In the past, Iannotti has submitted several silly Craig’s List posts to Jay Leno. Although he saw similar jokes run on The Tonight Show, he never got any credit. Iannotti said it’s been fun and exciting to get credit for the silly things he’s been working on for 10 years.

In addition to his most recent prank, Iannotti performs stand-up comedy at the Comedy Connection, records comedic music with his friends and even has a fake account on Plenty of Fish, an online dating website.

“He is extremely popular,” said Iannotti of his fictional identity on the dating site.

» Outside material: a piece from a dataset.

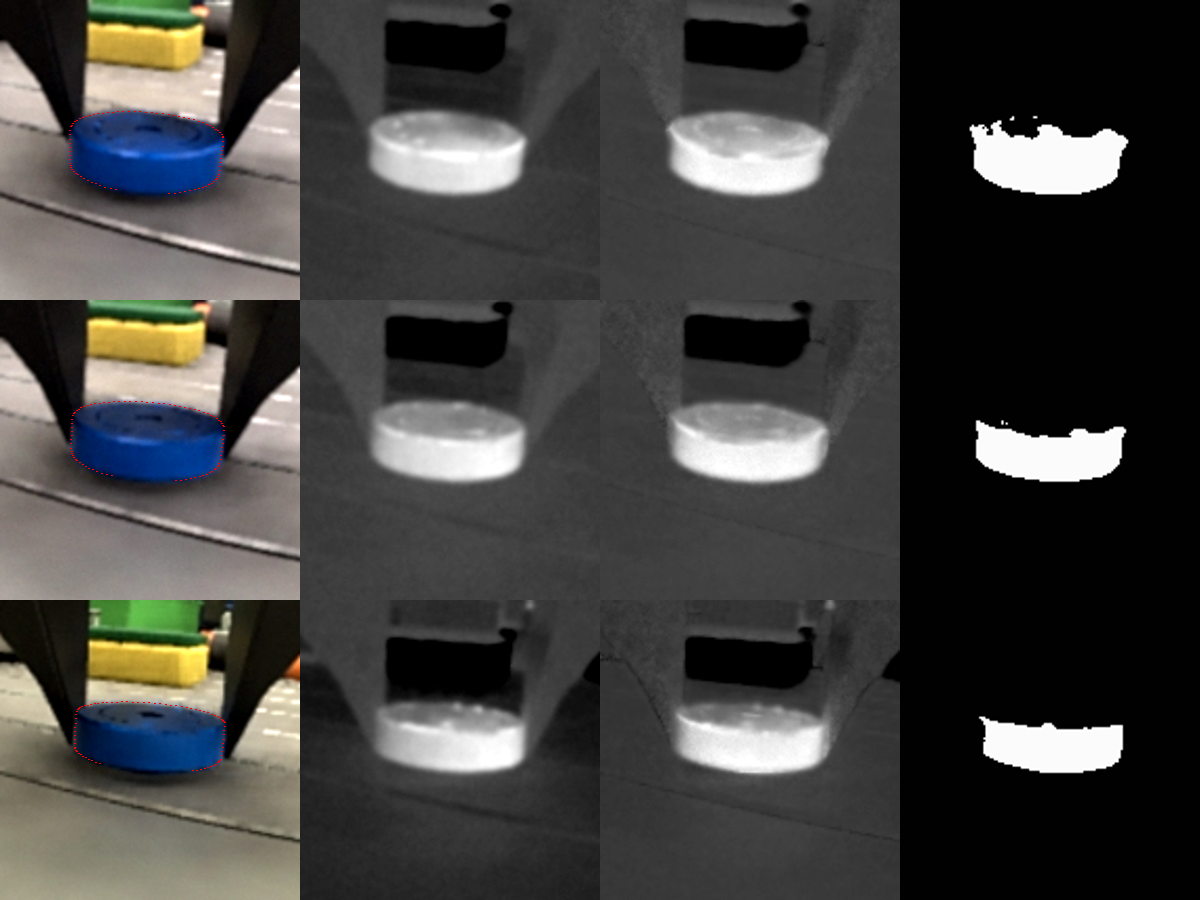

Iannotti also recently campaigned for Mayor of West Warwick, an elected office that doesn’t exist. The 23-year-old posted signs throughout the town that read “Rob Iannotti for Mayor. I look good in a suit!”

Iannotti said the “campaign” was satirical.

“People don’t know who they really vote for,” he said. The “I look good in a suit” pitch was a commentary on the current workings of politics. “If you look the part, people usually vote for you without even knowing anything about you,” he said.

Ironically, Iannotti was voted “Best Dressed” at Toll Gate for his choice to wear formal attire every so often.

Iannotti’s family and friends think the recognition he’s received from his pranks is great, though he’s careful to keep it separate from his work as an embalmer and funeral director. Since it’s the family business, Iannotti has been surrounded by death since he was a child, living above the funeral home for years and starting in the business at the age of 13. Humor, he said, is what makes life bearable.

“If you can’t laugh at yourself, then life’s going to be long,” he said.

Iannotti said he plans to continue on the prankster path and has his sights set on a prank that involves the Today Show’s 100th birthday announcements.

Although he said he loves working for the family business, Iannotti’s ultimate goal is to host a game show.

“That’s the dream,” he said. “I haven’t woken up yet.”